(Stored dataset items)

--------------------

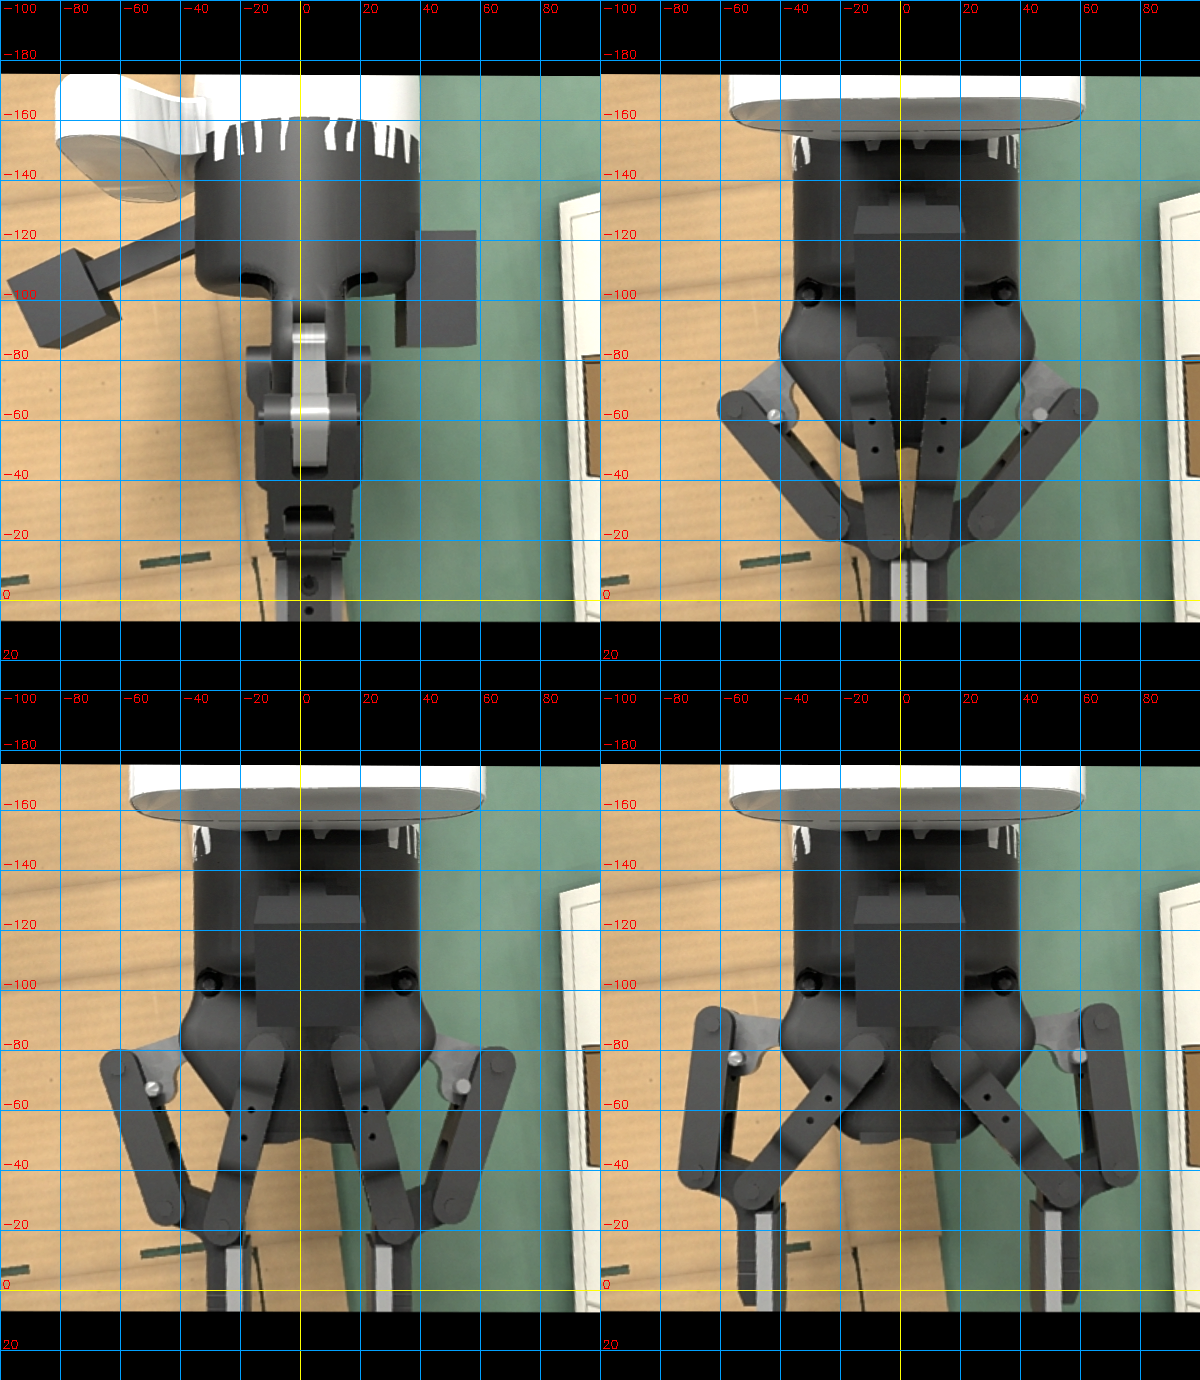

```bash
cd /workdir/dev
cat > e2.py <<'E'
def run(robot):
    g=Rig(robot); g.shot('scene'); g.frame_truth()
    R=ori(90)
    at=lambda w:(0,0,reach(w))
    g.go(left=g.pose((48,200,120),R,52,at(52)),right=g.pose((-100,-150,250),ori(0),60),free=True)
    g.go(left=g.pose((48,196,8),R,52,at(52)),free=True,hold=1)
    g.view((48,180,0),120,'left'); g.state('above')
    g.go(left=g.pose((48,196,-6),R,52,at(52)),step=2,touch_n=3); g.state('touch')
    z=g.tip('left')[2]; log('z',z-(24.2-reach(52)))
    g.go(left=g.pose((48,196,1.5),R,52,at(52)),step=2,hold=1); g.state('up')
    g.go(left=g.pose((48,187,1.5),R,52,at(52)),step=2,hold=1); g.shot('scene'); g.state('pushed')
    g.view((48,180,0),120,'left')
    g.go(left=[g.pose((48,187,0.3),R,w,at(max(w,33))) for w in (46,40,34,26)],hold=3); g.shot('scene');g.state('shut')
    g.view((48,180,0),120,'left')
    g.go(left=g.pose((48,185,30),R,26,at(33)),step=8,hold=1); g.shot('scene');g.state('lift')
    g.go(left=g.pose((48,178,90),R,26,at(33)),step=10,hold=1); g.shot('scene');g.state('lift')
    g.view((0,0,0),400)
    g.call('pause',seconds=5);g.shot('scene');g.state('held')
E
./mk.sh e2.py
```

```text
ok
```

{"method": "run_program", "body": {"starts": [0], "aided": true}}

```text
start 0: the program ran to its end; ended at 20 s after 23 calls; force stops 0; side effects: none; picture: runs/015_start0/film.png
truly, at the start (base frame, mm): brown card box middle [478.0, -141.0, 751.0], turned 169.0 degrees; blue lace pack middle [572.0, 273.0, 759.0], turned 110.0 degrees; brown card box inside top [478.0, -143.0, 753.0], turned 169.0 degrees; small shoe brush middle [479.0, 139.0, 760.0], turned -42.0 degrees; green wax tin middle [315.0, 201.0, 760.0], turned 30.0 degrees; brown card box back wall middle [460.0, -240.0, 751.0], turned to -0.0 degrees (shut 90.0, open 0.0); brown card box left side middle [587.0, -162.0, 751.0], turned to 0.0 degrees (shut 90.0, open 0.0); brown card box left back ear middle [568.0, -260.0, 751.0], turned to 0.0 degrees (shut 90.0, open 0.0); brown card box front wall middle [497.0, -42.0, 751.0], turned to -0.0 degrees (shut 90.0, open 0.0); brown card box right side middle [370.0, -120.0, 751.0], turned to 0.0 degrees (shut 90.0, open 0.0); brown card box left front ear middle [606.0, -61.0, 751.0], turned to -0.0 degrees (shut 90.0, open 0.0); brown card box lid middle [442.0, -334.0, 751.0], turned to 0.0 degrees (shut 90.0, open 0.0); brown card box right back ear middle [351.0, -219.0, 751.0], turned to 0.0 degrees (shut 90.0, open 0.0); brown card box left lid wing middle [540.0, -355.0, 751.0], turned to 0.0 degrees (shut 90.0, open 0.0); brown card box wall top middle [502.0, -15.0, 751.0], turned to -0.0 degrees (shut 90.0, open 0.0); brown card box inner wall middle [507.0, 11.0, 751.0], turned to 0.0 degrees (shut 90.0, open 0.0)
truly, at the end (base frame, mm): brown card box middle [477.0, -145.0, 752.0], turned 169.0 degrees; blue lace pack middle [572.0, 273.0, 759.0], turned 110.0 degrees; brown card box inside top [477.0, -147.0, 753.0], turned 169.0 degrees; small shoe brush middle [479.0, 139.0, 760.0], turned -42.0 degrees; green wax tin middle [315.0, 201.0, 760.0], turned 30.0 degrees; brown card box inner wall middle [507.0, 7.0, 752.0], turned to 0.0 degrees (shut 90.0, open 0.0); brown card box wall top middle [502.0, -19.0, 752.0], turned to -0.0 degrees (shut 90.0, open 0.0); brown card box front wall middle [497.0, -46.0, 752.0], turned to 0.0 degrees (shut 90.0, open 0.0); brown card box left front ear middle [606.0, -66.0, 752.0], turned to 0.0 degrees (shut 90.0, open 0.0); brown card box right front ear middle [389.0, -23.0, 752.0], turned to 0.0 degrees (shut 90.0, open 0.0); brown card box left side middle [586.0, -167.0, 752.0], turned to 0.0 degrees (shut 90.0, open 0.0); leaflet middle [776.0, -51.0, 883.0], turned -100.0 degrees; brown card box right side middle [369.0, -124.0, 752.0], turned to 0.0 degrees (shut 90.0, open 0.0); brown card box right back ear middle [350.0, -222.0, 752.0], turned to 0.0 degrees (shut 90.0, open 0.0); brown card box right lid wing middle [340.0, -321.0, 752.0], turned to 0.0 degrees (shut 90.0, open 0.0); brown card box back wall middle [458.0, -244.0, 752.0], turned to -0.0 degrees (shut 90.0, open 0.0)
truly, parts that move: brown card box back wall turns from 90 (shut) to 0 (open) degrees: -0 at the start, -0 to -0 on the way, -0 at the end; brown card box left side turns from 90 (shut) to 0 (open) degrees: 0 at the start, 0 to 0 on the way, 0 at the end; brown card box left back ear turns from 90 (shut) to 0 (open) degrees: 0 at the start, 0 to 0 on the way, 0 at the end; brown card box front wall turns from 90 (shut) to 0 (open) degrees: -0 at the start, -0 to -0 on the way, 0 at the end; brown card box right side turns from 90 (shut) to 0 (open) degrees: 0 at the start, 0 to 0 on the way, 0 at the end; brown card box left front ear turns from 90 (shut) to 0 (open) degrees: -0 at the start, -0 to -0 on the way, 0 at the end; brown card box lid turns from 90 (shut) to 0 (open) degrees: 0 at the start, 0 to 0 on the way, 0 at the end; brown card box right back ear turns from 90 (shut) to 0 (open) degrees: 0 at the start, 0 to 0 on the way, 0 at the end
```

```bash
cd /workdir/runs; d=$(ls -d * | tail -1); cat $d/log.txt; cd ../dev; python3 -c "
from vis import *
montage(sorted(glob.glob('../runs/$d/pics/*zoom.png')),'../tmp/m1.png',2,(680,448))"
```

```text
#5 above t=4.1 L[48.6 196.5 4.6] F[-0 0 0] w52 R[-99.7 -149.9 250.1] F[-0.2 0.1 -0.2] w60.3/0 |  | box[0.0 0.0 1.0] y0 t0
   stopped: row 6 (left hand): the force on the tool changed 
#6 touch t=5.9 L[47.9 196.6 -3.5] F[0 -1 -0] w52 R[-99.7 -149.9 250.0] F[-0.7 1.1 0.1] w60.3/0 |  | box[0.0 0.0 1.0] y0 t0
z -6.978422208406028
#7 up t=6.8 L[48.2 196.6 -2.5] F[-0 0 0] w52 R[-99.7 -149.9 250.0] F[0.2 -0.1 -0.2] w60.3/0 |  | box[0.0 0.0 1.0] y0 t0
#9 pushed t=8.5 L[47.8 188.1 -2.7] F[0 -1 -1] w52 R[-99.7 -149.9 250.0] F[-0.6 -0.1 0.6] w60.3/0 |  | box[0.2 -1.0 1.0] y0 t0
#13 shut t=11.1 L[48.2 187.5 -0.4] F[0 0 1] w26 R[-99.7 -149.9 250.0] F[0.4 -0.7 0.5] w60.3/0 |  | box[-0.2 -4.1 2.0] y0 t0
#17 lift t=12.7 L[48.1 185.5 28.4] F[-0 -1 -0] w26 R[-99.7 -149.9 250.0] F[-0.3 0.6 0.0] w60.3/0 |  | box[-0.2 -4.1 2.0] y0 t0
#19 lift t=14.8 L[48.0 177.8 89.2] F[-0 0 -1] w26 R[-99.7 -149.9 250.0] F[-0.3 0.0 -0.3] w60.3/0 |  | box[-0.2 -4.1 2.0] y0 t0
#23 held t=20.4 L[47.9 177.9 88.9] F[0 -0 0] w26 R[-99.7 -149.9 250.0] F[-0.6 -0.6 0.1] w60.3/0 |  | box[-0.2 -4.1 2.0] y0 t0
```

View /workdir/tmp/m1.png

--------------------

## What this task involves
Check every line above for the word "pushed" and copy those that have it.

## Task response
    g.go(left=g.pose((48,187,1.5),R,52,at(52)),step=2,hold=1); g.shot('scene'); g.state('pushed')
#9 pushed t=8.5 L[47.8 188.1 -2.7] F[0 -1 -1] w52 R[-99.7 -149.9 250.0] F[-0.6 -0.1 0.6] w60.3/0 |  | box[0.2 -1.0 1.0] y0 t0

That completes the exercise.